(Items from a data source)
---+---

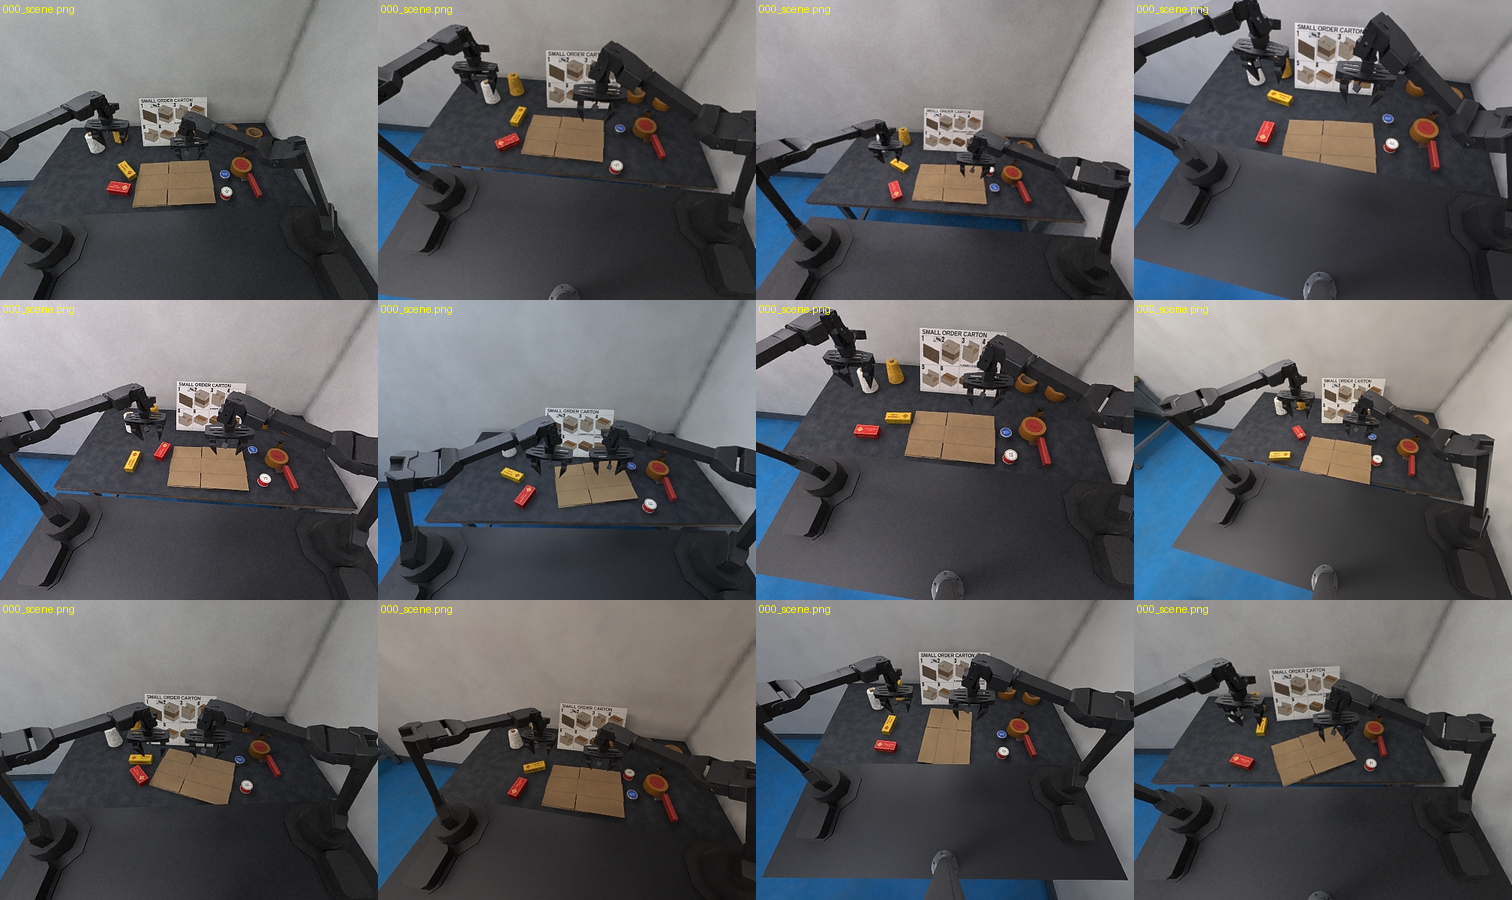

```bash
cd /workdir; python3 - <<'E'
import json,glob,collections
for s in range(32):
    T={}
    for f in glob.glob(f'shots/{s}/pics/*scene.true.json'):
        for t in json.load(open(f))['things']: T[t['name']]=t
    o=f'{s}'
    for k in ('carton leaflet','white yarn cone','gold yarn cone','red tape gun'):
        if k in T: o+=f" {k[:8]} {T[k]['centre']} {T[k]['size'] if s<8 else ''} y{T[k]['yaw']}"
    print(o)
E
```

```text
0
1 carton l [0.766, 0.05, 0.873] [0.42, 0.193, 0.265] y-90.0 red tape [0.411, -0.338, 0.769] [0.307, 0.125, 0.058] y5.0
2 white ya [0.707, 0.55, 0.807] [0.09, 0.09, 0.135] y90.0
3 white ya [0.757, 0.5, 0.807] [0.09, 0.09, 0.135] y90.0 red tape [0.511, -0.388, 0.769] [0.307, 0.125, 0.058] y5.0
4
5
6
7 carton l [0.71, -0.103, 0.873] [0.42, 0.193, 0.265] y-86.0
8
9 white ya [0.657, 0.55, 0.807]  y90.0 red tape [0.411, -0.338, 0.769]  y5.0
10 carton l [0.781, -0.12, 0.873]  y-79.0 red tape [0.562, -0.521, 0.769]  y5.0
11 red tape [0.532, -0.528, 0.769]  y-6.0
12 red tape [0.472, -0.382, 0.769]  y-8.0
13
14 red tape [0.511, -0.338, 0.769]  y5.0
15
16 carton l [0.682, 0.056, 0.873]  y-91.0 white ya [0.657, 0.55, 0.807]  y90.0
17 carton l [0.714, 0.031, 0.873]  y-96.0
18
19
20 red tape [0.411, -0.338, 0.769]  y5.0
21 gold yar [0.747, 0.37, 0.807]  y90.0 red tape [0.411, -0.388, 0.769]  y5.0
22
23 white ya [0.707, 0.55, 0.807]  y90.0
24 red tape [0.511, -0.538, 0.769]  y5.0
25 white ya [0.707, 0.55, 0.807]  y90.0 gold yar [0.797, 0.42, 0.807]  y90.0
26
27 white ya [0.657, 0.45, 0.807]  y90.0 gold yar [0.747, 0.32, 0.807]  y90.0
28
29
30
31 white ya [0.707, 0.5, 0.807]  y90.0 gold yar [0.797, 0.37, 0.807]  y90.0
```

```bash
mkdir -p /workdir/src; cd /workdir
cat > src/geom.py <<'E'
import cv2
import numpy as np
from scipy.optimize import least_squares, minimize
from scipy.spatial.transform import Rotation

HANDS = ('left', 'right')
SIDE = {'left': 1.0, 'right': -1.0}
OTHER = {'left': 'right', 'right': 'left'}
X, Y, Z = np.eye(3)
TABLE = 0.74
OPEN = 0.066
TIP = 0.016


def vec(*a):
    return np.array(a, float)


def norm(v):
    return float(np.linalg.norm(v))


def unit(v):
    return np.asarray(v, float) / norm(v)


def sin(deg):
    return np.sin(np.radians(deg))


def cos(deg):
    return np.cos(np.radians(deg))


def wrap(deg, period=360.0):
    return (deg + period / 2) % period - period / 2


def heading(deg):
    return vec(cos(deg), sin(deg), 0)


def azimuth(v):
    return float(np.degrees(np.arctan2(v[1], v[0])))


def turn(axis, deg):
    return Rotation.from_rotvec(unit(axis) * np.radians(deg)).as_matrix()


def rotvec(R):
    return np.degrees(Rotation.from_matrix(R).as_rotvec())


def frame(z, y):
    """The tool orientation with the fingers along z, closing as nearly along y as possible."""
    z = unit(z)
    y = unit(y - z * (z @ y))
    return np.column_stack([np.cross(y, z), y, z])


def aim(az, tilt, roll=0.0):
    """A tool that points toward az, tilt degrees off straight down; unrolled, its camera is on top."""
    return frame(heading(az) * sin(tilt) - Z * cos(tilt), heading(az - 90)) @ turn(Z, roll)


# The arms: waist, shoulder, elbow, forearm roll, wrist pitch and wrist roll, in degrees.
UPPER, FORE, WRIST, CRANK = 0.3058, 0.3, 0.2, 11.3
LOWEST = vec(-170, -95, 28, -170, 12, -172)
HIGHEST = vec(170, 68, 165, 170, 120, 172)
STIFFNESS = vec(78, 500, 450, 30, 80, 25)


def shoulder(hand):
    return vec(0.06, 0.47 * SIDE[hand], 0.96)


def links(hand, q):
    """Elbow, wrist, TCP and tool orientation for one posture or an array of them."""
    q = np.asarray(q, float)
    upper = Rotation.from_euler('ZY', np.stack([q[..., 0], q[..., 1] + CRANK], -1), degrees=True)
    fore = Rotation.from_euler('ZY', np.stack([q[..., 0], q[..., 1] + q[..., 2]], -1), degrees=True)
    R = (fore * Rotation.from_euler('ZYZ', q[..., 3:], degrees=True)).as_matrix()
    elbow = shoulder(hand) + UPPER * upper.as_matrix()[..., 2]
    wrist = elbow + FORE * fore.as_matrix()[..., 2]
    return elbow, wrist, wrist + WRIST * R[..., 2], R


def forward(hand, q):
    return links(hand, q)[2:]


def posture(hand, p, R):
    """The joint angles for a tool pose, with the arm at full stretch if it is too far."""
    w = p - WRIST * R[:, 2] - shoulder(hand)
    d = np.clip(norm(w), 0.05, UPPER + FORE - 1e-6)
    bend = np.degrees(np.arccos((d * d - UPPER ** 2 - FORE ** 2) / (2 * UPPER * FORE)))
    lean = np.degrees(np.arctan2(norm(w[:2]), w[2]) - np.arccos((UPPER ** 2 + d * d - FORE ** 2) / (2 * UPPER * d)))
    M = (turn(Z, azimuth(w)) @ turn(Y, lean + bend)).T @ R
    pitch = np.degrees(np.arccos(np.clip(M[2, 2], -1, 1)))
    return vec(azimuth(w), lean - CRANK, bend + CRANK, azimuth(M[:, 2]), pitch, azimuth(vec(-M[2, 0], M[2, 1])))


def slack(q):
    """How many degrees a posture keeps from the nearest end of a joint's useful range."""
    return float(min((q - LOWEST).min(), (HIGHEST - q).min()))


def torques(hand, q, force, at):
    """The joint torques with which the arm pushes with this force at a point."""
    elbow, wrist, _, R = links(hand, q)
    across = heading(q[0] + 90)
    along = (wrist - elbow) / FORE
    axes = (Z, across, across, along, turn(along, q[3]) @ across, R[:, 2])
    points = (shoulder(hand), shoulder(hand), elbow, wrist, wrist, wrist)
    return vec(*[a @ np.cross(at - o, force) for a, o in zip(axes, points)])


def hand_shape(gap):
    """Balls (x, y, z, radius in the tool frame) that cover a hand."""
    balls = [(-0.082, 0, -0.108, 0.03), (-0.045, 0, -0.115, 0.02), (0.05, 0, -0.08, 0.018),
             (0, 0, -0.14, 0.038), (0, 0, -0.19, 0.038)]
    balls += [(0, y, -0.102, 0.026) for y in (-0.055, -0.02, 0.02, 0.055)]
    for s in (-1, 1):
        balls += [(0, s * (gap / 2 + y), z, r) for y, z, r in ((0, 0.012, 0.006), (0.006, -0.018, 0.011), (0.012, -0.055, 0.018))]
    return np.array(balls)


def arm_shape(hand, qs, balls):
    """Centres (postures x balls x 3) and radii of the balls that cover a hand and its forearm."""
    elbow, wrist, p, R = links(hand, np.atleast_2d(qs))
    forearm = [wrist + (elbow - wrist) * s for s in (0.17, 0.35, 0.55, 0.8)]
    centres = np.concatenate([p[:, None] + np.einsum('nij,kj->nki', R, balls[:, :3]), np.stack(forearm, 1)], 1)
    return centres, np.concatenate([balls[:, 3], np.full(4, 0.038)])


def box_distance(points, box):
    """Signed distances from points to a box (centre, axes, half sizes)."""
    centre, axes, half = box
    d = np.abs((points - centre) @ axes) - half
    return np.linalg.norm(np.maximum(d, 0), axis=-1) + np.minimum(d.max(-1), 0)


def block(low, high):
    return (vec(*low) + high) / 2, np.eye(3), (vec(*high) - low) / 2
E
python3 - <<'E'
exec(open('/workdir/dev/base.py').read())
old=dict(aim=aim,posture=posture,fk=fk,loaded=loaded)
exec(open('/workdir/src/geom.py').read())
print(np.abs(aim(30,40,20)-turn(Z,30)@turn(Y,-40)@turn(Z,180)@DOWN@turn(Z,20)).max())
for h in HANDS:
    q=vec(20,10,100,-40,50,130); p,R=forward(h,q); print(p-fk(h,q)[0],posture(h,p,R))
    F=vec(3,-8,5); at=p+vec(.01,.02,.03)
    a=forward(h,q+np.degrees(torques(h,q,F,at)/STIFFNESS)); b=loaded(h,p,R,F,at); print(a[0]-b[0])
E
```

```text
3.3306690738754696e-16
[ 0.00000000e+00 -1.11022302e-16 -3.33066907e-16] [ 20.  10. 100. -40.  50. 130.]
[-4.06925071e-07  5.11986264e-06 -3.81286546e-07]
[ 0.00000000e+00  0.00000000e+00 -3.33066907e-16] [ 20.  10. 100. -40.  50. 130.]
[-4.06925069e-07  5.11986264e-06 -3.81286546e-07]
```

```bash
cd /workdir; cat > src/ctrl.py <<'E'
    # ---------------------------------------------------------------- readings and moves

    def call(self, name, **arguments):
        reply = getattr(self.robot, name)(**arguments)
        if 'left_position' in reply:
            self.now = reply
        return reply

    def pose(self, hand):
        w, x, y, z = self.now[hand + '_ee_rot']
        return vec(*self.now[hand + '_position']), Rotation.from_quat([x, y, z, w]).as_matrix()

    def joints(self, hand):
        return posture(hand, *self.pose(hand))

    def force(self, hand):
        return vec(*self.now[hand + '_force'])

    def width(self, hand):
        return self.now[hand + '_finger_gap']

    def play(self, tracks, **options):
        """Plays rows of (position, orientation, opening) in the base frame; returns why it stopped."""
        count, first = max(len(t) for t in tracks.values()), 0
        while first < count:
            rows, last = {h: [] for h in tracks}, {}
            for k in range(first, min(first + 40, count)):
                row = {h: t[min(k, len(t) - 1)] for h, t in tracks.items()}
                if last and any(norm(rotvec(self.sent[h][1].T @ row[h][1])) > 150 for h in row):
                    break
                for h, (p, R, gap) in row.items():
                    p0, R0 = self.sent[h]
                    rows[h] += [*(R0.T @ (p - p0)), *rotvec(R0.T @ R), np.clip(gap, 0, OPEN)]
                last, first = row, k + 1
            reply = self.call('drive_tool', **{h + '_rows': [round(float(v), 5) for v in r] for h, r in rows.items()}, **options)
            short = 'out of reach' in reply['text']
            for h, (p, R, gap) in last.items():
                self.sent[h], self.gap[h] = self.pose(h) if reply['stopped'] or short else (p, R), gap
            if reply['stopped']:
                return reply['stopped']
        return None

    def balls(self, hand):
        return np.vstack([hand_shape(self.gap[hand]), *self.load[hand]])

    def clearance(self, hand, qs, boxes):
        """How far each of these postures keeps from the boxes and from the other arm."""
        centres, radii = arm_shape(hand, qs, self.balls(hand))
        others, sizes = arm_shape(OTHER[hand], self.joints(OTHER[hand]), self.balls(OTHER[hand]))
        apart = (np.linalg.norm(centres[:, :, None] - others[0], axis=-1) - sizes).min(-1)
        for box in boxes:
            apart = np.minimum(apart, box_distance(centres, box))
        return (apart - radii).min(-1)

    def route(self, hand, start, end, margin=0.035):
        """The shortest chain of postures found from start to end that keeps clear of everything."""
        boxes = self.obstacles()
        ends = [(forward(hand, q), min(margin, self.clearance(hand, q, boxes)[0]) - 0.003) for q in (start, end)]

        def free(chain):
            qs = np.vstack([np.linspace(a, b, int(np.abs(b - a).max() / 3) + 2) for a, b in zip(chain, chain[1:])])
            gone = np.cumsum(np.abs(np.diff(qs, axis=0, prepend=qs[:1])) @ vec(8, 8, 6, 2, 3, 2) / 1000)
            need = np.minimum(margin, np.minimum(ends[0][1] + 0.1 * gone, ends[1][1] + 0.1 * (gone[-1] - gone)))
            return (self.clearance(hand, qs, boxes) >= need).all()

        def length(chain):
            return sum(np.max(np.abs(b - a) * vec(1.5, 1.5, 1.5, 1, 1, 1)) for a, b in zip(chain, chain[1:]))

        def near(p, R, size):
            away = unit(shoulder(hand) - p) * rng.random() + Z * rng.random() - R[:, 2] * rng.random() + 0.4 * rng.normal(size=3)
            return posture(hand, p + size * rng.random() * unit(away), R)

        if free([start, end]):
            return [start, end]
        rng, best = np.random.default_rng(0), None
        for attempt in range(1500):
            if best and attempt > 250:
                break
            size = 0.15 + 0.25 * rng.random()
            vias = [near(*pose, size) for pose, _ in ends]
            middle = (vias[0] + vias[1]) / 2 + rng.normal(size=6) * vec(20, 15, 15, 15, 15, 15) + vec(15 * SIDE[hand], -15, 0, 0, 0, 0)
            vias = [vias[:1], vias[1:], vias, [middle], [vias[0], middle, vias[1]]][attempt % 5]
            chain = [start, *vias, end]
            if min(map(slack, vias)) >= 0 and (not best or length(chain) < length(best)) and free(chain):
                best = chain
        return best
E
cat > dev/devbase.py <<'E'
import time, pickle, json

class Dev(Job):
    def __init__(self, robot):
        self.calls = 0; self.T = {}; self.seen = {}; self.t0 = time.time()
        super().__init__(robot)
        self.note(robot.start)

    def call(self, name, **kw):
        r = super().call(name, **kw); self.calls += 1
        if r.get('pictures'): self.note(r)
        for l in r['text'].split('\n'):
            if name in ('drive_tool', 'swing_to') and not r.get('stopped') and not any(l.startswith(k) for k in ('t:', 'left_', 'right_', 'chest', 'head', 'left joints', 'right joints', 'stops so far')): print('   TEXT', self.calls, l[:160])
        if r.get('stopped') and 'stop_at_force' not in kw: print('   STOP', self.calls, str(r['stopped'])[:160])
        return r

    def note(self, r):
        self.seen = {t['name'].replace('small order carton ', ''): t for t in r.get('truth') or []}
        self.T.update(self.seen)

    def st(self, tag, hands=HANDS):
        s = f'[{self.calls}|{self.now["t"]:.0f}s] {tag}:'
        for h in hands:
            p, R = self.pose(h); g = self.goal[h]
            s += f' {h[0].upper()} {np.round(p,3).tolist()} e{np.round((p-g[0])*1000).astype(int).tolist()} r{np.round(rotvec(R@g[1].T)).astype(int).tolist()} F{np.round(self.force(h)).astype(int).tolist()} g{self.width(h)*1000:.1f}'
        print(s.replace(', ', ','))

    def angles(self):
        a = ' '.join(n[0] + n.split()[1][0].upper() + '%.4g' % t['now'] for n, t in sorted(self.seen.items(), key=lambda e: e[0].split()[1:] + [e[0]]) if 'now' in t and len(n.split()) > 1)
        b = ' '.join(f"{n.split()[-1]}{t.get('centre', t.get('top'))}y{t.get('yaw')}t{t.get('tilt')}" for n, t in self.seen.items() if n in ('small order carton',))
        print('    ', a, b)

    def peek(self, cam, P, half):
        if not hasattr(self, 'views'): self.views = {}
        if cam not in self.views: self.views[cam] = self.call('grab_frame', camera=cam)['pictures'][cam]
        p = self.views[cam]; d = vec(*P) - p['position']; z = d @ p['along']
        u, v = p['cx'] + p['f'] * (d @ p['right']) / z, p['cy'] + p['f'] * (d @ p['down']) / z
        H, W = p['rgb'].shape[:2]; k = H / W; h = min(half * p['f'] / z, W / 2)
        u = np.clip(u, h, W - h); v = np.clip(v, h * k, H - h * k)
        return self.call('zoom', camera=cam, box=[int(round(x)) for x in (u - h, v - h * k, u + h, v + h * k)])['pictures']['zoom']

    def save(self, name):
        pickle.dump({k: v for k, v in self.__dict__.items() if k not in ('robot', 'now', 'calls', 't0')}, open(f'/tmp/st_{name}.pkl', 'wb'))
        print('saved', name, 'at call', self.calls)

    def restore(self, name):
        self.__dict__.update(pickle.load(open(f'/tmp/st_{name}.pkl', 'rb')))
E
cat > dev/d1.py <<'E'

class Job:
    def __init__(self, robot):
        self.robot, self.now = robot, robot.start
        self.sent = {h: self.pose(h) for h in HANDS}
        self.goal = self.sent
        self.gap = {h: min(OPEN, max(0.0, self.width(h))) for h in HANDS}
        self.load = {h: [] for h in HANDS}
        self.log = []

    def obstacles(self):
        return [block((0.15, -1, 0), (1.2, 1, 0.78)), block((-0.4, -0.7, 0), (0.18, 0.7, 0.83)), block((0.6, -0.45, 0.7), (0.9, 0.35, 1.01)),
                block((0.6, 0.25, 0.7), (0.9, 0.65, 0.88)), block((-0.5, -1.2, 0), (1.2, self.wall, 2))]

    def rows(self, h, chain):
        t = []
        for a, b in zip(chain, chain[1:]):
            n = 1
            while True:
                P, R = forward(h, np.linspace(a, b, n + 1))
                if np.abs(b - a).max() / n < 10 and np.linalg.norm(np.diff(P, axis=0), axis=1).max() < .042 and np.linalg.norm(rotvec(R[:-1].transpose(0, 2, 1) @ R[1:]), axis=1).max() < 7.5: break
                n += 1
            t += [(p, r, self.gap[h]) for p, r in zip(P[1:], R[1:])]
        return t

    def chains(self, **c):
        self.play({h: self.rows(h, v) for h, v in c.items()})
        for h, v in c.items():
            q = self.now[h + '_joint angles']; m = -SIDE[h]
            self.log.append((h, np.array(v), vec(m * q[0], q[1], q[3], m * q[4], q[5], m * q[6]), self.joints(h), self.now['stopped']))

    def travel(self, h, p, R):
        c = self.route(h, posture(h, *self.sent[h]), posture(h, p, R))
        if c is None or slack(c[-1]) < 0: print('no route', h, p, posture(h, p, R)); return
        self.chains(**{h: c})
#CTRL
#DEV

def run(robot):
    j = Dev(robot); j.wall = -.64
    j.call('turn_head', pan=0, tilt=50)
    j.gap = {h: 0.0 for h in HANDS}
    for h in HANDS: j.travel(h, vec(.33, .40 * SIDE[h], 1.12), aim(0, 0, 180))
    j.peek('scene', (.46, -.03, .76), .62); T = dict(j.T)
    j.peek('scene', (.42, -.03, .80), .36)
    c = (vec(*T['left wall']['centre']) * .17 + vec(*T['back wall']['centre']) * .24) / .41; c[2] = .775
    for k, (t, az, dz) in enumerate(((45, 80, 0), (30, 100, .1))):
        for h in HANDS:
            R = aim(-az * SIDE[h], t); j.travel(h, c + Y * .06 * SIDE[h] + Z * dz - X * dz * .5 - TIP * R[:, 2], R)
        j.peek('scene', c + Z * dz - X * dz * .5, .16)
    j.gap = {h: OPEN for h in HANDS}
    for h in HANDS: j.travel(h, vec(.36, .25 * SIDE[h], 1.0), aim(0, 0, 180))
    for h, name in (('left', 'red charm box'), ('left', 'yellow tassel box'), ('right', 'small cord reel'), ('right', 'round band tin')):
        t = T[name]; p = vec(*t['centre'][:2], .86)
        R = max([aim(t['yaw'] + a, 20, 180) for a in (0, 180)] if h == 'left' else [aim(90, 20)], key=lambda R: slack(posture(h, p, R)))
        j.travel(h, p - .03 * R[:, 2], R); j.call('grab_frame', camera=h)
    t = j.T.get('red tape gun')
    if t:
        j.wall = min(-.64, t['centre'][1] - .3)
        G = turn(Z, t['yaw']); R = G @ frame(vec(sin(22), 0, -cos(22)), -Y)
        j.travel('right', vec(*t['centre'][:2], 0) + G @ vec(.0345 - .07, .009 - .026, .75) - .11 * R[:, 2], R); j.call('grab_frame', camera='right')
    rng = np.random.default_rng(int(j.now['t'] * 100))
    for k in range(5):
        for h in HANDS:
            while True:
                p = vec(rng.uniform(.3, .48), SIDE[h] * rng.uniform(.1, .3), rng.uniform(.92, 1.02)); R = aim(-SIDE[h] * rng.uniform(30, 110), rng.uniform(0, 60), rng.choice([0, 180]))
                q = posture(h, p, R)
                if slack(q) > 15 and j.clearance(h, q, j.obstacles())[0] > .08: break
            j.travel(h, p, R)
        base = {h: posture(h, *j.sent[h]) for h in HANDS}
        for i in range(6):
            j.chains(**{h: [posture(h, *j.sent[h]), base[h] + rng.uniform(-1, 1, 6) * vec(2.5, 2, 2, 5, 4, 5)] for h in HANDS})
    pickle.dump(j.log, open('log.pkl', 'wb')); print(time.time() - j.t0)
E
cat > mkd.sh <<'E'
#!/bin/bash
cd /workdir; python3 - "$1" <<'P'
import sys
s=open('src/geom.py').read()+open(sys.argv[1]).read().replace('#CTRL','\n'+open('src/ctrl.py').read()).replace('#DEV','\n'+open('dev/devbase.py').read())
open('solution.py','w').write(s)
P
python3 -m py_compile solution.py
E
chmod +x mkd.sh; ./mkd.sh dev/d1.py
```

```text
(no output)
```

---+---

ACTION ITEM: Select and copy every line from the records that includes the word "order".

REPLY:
        self.seen = {t['name'].replace('small order carton ', ''): t for t in r.get('truth') or []}
        b = ' '.join(f"{n.split()[-1]}{t.get('centre', t.get('top'))}y{t.get('yaw')}t{t.get('tilt')}" for n, t in self.seen.items() if n in ('small order carton',))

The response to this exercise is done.